Few asset-management companies have consistently raked in assets like BlackRock (BLK 0.86%), the largest asset manager in the world, with more than $4.3 trillion in assets under management at the end of 2015.

The company's institutional index funds, and iShares exchange-traded funds are extraordinary asset gathers, collecting high-margin fee-earning assets that drive BlackRock's top line. In 2015, all but the company's institutional products added assets under management, and AUM grew by 4% from inflows, driving fee growth of 6%.

Can the run continue into 2016?

Challenges in 2016
One of the challenges of investing in asset-management companies is that the ups and downs of the financial markets inherently affect a company's results. When stock prices drop, AUM naturally falls. Fee revenue drops, too.

For BlackRock, this could be the biggest short-term challenge to its results. Larry Fink, the company's CEO, took to CNBC to explain his outlook on the markets, warning that stocks could drop another 10% as the market reassesses its investments in 2016. The market was down about 6% year to date when Fink made that assertion, about where it sits today.

Beyond the movements of the broad market, which are virtually impossible to predict, BlackRock's next biggest challenge is holding the line on pricing and fees on its funds.
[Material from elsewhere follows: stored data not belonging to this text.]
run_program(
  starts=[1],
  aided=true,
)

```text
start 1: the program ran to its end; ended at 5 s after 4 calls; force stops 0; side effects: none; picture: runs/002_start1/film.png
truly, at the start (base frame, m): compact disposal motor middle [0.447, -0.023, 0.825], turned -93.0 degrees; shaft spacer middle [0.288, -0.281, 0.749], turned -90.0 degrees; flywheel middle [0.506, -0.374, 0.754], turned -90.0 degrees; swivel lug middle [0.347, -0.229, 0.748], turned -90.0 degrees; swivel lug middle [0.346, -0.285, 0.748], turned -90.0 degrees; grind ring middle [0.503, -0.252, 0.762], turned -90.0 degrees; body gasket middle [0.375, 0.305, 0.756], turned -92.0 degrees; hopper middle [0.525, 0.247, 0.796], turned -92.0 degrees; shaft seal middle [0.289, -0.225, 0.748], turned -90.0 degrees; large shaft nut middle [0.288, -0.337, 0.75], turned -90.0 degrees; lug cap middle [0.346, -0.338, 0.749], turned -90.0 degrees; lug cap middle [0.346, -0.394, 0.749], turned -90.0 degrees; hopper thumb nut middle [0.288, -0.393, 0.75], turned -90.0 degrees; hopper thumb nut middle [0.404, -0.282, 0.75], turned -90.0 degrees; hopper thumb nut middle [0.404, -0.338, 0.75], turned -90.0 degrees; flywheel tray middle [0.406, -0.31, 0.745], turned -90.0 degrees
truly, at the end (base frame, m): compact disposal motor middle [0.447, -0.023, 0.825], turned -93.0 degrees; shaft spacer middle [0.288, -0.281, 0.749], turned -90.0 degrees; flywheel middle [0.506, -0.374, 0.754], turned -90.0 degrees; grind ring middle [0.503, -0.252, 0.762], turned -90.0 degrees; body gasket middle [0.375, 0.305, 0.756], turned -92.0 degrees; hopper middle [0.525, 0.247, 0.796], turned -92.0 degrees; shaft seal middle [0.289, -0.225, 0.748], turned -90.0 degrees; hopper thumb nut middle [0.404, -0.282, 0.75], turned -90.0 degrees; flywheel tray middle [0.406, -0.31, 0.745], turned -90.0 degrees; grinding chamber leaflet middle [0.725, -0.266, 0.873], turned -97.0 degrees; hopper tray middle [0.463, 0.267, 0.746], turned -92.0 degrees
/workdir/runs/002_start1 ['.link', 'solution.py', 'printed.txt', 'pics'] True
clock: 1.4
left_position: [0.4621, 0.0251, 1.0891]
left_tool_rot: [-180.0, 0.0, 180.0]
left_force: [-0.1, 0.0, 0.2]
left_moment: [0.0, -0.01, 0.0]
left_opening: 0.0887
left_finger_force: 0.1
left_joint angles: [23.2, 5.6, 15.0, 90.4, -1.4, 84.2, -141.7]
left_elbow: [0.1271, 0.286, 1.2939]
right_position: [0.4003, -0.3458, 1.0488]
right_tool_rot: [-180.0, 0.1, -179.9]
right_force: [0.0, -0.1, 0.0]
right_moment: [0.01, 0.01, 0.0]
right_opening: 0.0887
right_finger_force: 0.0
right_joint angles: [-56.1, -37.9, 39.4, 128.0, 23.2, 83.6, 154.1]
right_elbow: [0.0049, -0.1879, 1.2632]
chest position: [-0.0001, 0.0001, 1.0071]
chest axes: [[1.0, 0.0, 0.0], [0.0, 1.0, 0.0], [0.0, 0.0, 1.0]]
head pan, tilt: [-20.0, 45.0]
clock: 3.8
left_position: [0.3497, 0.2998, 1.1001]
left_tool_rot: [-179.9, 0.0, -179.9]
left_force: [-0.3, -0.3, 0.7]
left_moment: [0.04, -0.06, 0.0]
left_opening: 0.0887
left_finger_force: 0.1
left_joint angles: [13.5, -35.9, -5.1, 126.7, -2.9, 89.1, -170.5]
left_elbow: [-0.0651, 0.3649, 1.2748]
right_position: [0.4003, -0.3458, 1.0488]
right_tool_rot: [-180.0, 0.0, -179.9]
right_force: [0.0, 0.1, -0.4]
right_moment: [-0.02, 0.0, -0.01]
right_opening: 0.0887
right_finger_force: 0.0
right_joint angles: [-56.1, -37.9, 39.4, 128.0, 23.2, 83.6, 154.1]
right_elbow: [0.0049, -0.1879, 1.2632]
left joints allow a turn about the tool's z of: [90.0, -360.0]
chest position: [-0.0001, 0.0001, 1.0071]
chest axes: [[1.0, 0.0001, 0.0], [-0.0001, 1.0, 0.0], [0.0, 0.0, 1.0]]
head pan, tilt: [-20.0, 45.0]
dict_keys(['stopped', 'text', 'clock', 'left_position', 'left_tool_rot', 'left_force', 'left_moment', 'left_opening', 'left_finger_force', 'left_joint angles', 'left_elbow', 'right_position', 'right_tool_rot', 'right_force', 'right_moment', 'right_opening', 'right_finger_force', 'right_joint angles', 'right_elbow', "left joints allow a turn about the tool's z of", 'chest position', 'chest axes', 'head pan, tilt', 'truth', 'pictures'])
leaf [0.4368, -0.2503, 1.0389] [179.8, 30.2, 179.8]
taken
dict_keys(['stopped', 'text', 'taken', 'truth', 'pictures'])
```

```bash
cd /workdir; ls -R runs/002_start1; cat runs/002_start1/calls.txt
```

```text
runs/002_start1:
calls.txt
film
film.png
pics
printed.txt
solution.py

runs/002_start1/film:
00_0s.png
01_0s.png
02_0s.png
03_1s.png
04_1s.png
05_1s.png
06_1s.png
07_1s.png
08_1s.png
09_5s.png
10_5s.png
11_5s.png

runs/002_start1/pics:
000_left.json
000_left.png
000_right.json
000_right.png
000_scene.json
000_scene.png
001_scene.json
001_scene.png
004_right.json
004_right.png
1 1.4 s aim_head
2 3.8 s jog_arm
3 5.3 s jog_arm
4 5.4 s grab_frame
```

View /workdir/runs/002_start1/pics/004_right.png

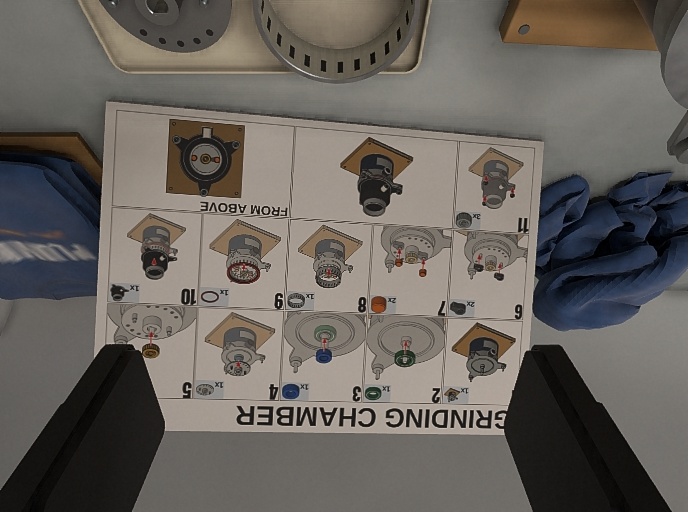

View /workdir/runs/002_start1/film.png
BlackRock's iShares ETF products are part of bitterly competitive fee wars going on across the industry. In just another sign that fund fees will continue their march toward zero, Vanguard recently decided to drop fees on its most-popular index funds to just 0.01% per year for its largest investors.

Though fees aren't the only reason investors are moving to ETFs -- liquidity and accuracy in tracking an index matter, too -- lower expenses are certainly a big driver of fund flows. That its most capable competitor, Vanguard, doesn't have a profit motive is a long-term challenge to the company's lead in exchange-traded funds.

Opportunities in 2016
Given the market's performance, a second interest-rate increase by the Federal Reserve appears less likely today than it would have seemed just months ago. Rising rates remain an important earnings driver for BlackRock, as the company waived about $112 million in fees on low-yielding money market funds for its clients in the first nine months of 2015.
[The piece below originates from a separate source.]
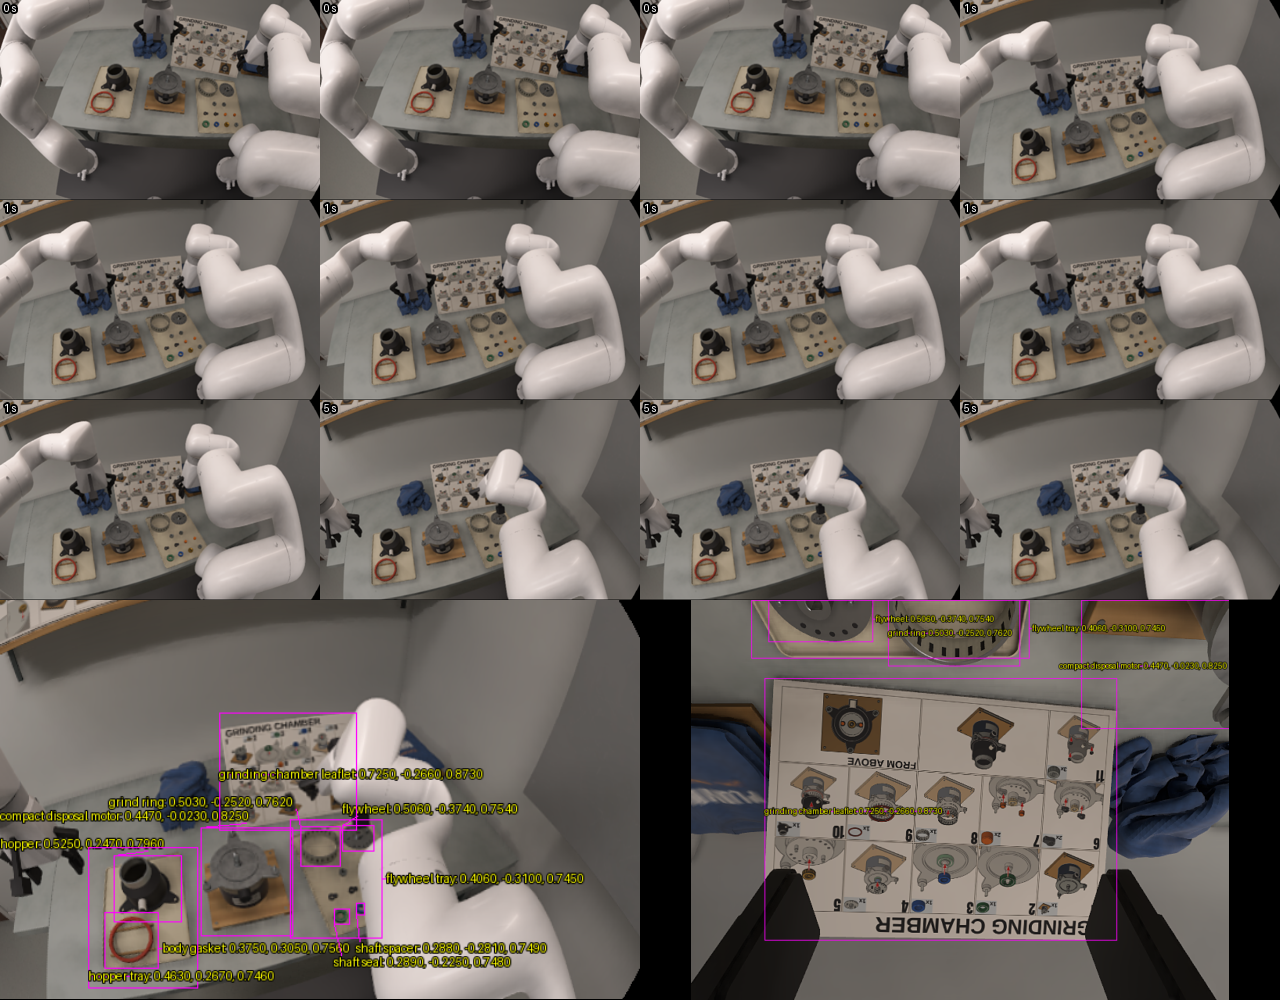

Only about 45% of that loss was offset with savings elsewhere. Rising rates would presumably allow BlackRock to remove its fee waivers and begin collecting fees on its line of money market funds. This represents an immediate increase in revenue with no incremental expenses – revenue that should drop straight to the bottom line.

In short, it's unlikely that, after several years of rising stock prices, 2016 will be BlackRock's best year yet. It's already the largest asset manager in the world, and thus its performance has more to do with how the markets perform rather than its skill in collecting and managing assets.